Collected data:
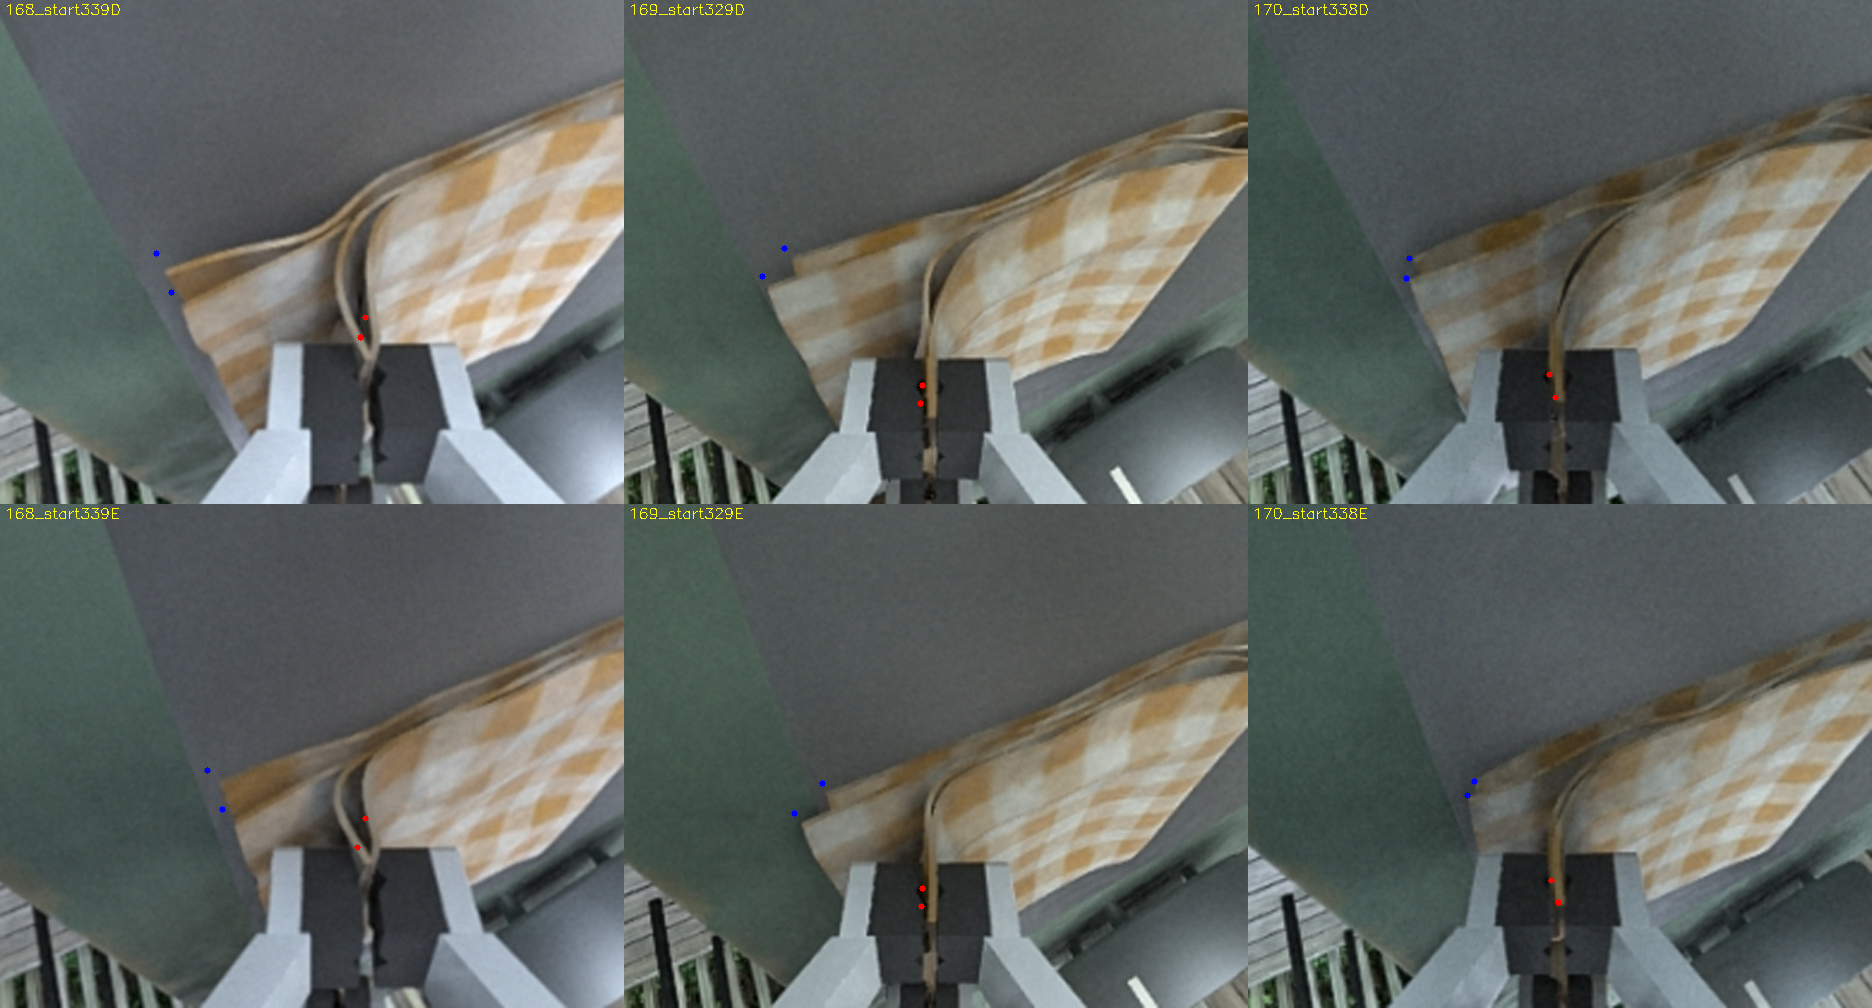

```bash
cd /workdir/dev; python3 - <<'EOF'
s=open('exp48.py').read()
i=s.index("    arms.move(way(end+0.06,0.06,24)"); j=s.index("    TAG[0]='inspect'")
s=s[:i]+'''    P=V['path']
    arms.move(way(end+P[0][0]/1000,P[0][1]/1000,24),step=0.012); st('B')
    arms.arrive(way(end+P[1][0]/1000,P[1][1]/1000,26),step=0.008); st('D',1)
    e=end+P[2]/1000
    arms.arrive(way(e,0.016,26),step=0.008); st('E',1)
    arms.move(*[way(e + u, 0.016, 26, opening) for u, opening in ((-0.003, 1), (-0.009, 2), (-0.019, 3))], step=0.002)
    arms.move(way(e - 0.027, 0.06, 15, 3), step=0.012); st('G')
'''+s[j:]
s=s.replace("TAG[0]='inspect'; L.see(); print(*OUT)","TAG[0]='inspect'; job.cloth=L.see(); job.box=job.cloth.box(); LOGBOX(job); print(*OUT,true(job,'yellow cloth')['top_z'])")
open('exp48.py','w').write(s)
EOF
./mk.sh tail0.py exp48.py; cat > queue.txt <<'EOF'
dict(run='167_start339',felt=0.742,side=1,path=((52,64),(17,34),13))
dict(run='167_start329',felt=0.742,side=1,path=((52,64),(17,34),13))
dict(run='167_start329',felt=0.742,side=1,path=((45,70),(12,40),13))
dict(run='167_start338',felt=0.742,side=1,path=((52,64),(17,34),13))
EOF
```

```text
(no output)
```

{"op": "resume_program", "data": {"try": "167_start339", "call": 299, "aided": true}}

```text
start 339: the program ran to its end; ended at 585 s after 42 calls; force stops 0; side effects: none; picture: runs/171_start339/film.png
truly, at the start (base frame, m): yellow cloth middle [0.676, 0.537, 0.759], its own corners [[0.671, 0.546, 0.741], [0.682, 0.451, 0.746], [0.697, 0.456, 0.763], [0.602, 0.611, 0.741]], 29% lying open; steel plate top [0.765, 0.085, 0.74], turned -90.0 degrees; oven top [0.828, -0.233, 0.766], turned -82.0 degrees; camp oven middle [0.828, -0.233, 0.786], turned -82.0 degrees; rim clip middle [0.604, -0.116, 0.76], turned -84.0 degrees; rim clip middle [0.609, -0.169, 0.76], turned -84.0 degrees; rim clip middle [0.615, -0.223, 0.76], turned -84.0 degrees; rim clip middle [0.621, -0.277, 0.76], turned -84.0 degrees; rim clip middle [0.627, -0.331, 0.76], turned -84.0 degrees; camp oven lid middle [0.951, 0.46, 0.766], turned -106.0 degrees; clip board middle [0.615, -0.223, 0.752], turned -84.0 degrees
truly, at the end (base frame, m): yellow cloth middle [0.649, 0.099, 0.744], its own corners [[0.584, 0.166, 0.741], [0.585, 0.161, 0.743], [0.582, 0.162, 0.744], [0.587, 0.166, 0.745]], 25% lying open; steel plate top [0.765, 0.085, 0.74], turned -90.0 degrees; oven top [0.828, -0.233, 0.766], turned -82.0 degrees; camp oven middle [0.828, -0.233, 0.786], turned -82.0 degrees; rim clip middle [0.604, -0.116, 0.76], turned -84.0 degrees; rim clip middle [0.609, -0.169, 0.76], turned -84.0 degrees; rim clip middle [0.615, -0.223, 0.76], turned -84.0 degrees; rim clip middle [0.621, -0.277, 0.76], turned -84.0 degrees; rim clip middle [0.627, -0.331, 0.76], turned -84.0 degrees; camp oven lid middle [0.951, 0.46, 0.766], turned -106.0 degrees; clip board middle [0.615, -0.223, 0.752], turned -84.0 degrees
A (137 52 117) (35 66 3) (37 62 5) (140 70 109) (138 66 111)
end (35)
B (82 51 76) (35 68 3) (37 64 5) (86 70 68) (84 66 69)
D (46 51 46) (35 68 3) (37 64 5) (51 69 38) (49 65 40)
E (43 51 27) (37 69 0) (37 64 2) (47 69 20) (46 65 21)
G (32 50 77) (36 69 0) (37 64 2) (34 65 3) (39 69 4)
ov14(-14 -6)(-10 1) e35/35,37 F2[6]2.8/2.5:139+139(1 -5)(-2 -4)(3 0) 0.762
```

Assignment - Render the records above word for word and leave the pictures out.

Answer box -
```bash
cd /workdir/dev; python3 - <<'EOF'
s=open('exp48.py').read()
i=s.index("    arms.move(way(end+0.06,0.06,24)"); j=s.index("    TAG[0]='inspect'")
s=s[:i]+'''    P=V['path']
    arms.move(way(end+P[0][0]/1000,P[0][1]/1000,24),step=0.012); st('B')
    arms.arrive(way(end+P[1][0]/1000,P[1][1]/1000,26),step=0.008); st('D',1)
    e=end+P[2]/1000
    arms.arrive(way(e,0.016,26),step=0.008); st('E',1)
    arms.move(*[way(e + u, 0.016, 26, opening) for u, opening in ((-0.003, 1), (-0.009, 2), (-0.019, 3))], step=0.002)
    arms.move(way(e - 0.027, 0.06, 15, 3), step=0.012); st('G')
'''+s[j:]
s=s.replace("TAG[0]='inspect'; L.see(); print(*OUT)","TAG[0]='inspect'; job.cloth=L.see(); job.box=job.cloth.box(); LOGBOX(job); print(*OUT,true(job,'yellow cloth')['top_z'])")
open('exp48.py','w').write(s)
EOF
./mk.sh tail0.py exp48.py; cat > queue.txt <<'EOF'
dict(run='167_start339',felt=0.742,side=1,path=((52,64),(17,34),13))
dict(run='167_start329',felt=0.742,side=1,path=((52,64),(17,34),13))
dict(run='167_start329',felt=0.742,side=1,path=((45,70),(12,40),13))
dict(run='167_start338',felt=0.742,side=1,path=((52,64),(17,34),13))
EOF
```

```text
(no output)
```

{"op": "resume_program", "data": {"try": "167_start339", "call": 299, "aided": true}}

```text
start 339: the program ran to its end; ended at 585 s after 42 calls; force stops 0; side effects: none; picture: runs/171_start339/film.png
truly, at the start (base frame, m): yellow cloth middle [0.676, 0.537, 0.759], its own corners [[0.671, 0.546, 0.741], [0.682, 0.451, 0.746], [0.697, 0.456, 0.763], [0.602, 0.611, 0.741]], 29% lying open; steel plate top [0.765, 0.085, 0.74], turned -90.0 degrees; oven top [0.828, -0.233, 0.766], turned -82.0 degrees; camp oven middle [0.828, -0.233, 0.786], turned -82.0 degrees; rim clip middle [0.604, -0.116, 0.76], turned -84.0 degrees; rim clip middle [0.609, -0.169, 0.76], turned -84.0 degrees; rim clip middle [0.615, -0.223, 0.76], turned -84.0 degrees; rim clip middle [0.621, -0.277, 0.76], turned -84.0 degrees; rim clip middle [0.627, -0.331, 0.76], turned -84.0 degrees; camp oven lid middle [0.951, 0.46, 0.766], turned -106.0 degrees; clip board middle [0.615, -0.223, 0.752], turned -84.0 degrees
truly, at the end (base frame, m): yellow cloth middle [0.649, 0.099, 0.744], its own corners [[0.584, 0.166, 0.741], [0.585, 0.161, 0.743], [0.582, 0.162, 0.744], [0.587, 0.166, 0.745]], 25% lying open; steel plate top [0.765, 0.085, 0.74], turned -90.0 degrees; oven top [0.828, -0.233, 0.766], turned -82.0 degrees; camp oven middle [0.828, -0.233, 0.786], turned -82.0 degrees; rim clip middle [0.604, -0.116, 0.76], turned -84.0 degrees; rim clip middle [0.609, -0.169, 0.76], turned -84.0 degrees; rim clip middle [0.615, -0.223, 0.76], turned -84.0 degrees; rim clip middle [0.621, -0.277, 0.76], turned -84.0 degrees; rim clip middle [0.627, -0.331, 0.76], turned -84.0 degrees; camp oven lid middle [0.951, 0.46, 0.766], turned -106.0 degrees; clip board middle [0.615, -0.223, 0.752], turned -84.0 degrees
A (137 52 117) (35 66 3) (37 62 5) (140 70 109) (138 66 111)
end (35)
B (82 51 76) (35 68 3) (37 64 5) (86 70 68) (84 66 69)
D (46 51 46) (35 68 3) (37 64 5) (51 69 38) (49 65 40)
E (43 51 27) (37 69 0) (37 64 2) (47 69 20) (46 65 21)
G (32 50 77) (36 69 0) (37 64 2) (34 65 3) (39 69 4)
ov14(-14 -6)(-10 1) e35/35,37 F2[6]2.8/2.5:139+139(1 -5)(-2 -4)(3 0) 0.762
```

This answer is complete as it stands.